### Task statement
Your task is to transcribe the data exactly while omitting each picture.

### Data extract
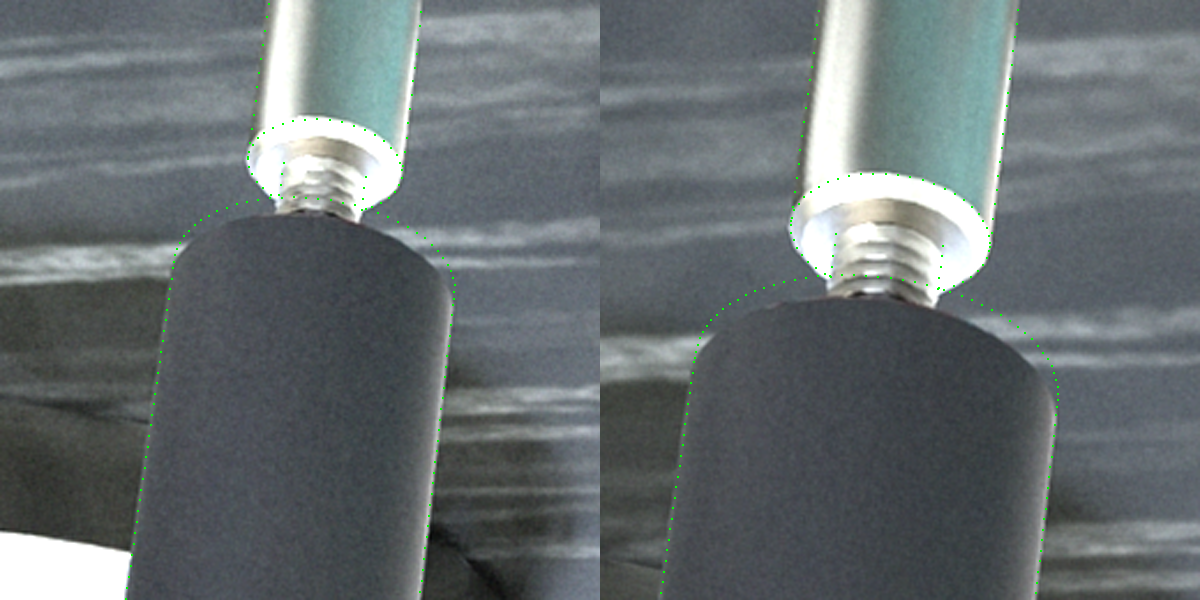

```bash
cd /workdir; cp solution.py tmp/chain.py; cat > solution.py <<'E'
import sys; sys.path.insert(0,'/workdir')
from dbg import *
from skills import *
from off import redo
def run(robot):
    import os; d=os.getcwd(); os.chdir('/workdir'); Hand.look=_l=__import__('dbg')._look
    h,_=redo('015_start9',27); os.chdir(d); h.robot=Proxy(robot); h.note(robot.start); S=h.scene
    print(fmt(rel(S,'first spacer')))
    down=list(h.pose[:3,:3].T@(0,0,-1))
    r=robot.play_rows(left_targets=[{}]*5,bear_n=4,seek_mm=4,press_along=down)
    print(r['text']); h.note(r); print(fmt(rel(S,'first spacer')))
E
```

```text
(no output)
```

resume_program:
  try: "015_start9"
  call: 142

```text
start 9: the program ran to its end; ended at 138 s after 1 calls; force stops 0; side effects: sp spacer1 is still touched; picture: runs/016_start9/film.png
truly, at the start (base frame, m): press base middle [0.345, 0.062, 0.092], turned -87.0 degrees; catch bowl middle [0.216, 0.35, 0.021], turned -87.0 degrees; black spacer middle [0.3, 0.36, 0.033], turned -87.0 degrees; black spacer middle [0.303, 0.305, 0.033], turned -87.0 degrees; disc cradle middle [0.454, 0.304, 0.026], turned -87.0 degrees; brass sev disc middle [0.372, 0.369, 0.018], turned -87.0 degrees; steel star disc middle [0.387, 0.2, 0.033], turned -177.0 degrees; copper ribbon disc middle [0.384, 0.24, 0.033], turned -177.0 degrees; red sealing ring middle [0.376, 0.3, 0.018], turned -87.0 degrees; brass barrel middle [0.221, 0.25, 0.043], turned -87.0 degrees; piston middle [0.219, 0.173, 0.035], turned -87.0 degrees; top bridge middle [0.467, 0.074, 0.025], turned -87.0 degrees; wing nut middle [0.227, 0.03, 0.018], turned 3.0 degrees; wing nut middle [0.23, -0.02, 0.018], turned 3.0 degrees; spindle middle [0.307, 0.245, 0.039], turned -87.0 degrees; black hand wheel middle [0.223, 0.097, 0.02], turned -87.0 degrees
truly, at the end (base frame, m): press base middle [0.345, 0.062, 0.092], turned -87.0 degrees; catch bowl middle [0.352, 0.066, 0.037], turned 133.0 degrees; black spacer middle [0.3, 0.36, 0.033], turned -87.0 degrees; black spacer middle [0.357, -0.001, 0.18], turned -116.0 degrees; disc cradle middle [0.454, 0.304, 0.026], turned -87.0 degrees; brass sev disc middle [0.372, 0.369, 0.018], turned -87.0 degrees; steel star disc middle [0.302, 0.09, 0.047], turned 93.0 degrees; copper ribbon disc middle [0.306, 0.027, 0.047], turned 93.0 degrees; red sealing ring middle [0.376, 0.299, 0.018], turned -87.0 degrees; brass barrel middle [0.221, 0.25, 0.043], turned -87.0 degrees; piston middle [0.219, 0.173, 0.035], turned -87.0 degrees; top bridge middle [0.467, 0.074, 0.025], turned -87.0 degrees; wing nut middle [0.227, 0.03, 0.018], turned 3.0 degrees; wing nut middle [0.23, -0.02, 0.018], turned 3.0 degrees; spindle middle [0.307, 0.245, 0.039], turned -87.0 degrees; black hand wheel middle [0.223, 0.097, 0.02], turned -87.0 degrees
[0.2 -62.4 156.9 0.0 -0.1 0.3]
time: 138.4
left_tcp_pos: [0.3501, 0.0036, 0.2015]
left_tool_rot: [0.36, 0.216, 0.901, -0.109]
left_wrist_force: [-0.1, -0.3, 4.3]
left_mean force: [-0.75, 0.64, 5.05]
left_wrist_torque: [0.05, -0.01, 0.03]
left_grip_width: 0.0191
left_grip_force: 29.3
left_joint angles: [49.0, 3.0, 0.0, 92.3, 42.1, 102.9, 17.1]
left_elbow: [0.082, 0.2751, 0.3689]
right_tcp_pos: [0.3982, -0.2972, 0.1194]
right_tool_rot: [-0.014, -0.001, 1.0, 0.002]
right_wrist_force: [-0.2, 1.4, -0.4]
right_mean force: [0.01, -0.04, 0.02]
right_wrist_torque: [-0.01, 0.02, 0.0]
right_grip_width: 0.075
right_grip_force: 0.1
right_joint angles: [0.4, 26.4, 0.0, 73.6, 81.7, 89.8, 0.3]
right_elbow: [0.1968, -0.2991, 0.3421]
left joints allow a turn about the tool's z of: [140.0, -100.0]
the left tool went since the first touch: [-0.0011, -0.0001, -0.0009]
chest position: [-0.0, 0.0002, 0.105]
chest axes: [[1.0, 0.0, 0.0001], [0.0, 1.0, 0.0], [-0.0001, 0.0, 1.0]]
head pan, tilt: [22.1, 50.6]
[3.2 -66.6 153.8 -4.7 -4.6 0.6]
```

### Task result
```bash
cd /workdir; cp solution.py tmp/chain.py; cat > solution.py <<'E'
import sys; sys.path.insert(0,'/workdir')
from dbg import *
from skills import *
from off import redo
def run(robot):
    import os; d=os.getcwd(); os.chdir('/workdir'); Hand.look=_l=__import__('dbg')._look
    h,_=redo('015_start9',27); os.chdir(d); h.robot=Proxy(robot); h.note(robot.start); S=h.scene
    print(fmt(rel(S,'first spacer')))
    down=list(h.pose[:3,:3].T@(0,0,-1))
    r=robot.play_rows(left_targets=[{}]*5,bear_n=4,seek_mm=4,press_along=down)
    print(r['text']); h.note(r); print(fmt(rel(S,'first spacer')))
E
```

```text
(no output)
```

resume_program:
  try: "015_start9"
  call: 142

```text
start 9: the program ran to its end; ended at 138 s after 1 calls; force stops 0; side effects: sp spacer1 is still touched; picture: runs/016_start9/film.png
truly, at the start (base frame, m): press base middle [0.345, 0.062, 0.092], turned -87.0 degrees; catch bowl middle [0.216, 0.35, 0.021], turned -87.0 degrees; black spacer middle [0.3, 0.36, 0.033], turned -87.0 degrees; black spacer middle [0.303, 0.305, 0.033], turned -87.0 degrees; disc cradle middle [0.454, 0.304, 0.026], turned -87.0 degrees; brass sev disc middle [0.372, 0.369, 0.018], turned -87.0 degrees; steel star disc middle [0.387, 0.2, 0.033], turned -177.0 degrees; copper ribbon disc middle [0.384, 0.24, 0.033], turned -177.0 degrees; red sealing ring middle [0.376, 0.3, 0.018], turned -87.0 degrees; brass barrel middle [0.221, 0.25, 0.043], turned -87.0 degrees; piston middle [0.219, 0.173, 0.035], turned -87.0 degrees; top bridge middle [0.467, 0.074, 0.025], turned -87.0 degrees; wing nut middle [0.227, 0.03, 0.018], turned 3.0 degrees; wing nut middle [0.23, -0.02, 0.018], turned 3.0 degrees; spindle middle [0.307, 0.245, 0.039], turned -87.0 degrees; black hand wheel middle [0.223, 0.097, 0.02], turned -87.0 degrees
truly, at the end (base frame, m): press base middle [0.345, 0.062, 0.092], turned -87.0 degrees; catch bowl middle [0.352, 0.066, 0.037], turned 133.0 degrees; black spacer middle [0.3, 0.36, 0.033], turned -87.0 degrees; black spacer middle [0.357, -0.001, 0.18], turned -116.0 degrees; disc cradle middle [0.454, 0.304, 0.026], turned -87.0 degrees; brass sev disc middle [0.372, 0.369, 0.018], turned -87.0 degrees; steel star disc middle [0.302, 0.09, 0.047], turned 93.0 degrees; copper ribbon disc middle [0.306, 0.027, 0.047], turned 93.0 degrees; red sealing ring middle [0.376, 0.299, 0.018], turned -87.0 degrees; brass barrel middle [0.221, 0.25, 0.043], turned -87.0 degrees; piston middle [0.219, 0.173, 0.035], turned -87.0 degrees; top bridge middle [0.467, 0.074, 0.025], turned -87.0 degrees; wing nut middle [0.227, 0.03, 0.018], turned 3.0 degrees; wing nut middle [0.23, -0.02, 0.018], turned 3.0 degrees; spindle middle [0.307, 0.245, 0.039], turned -87.0 degrees; black hand wheel middle [0.223, 0.097, 0.02], turned -87.0 degrees
[0.2 -62.4 156.9 0.0 -0.1 0.3]
time: 138.4
left_tcp_pos: [0.3501, 0.0036, 0.2015]
left_tool_rot: [0.36, 0.216, 0.901, -0.109]
left_wrist_force: [-0.1, -0.3, 4.3]
left_mean force: [-0.75, 0.64, 5.05]
left_wrist_torque: [0.05, -0.01, 0.03]
left_grip_width: 0.0191
left_grip_force: 29.3
left_joint angles: [49.0, 3.0, 0.0, 92.3, 42.1, 102.9, 17.1]
left_elbow: [0.082, 0.2751, 0.3689]
right_tcp_pos: [0.3982, -0.2972, 0.1194]
right_tool_rot: [-0.014, -0.001, 1.0, 0.002]
right_wrist_force: [-0.2, 1.4, -0.4]
right_mean force: [0.01, -0.04, 0.02]
right_wrist_torque: [-0.01, 0.02, 0.0]
right_grip_width: 0.075
right_grip_force: 0.1
right_joint angles: [0.4, 26.4, 0.0, 73.6, 81.7, 89.8, 0.3]
right_elbow: [0.1968, -0.2991, 0.3421]
left joints allow a turn about the tool's z of: [140.0, -100.0]
the left tool went since the first touch: [-0.0011, -0.0001, -0.0009]
chest position: [-0.0, 0.0002, 0.105]
chest axes: [[1.0, 0.0, 0.0001], [0.0, 1.0, 0.0], [-0.0001, 0.0, 1.0]]
head pan, tilt: [22.1, 50.6]
[3.2 -66.6 153.8 -4.7 -4.6 0.6]
```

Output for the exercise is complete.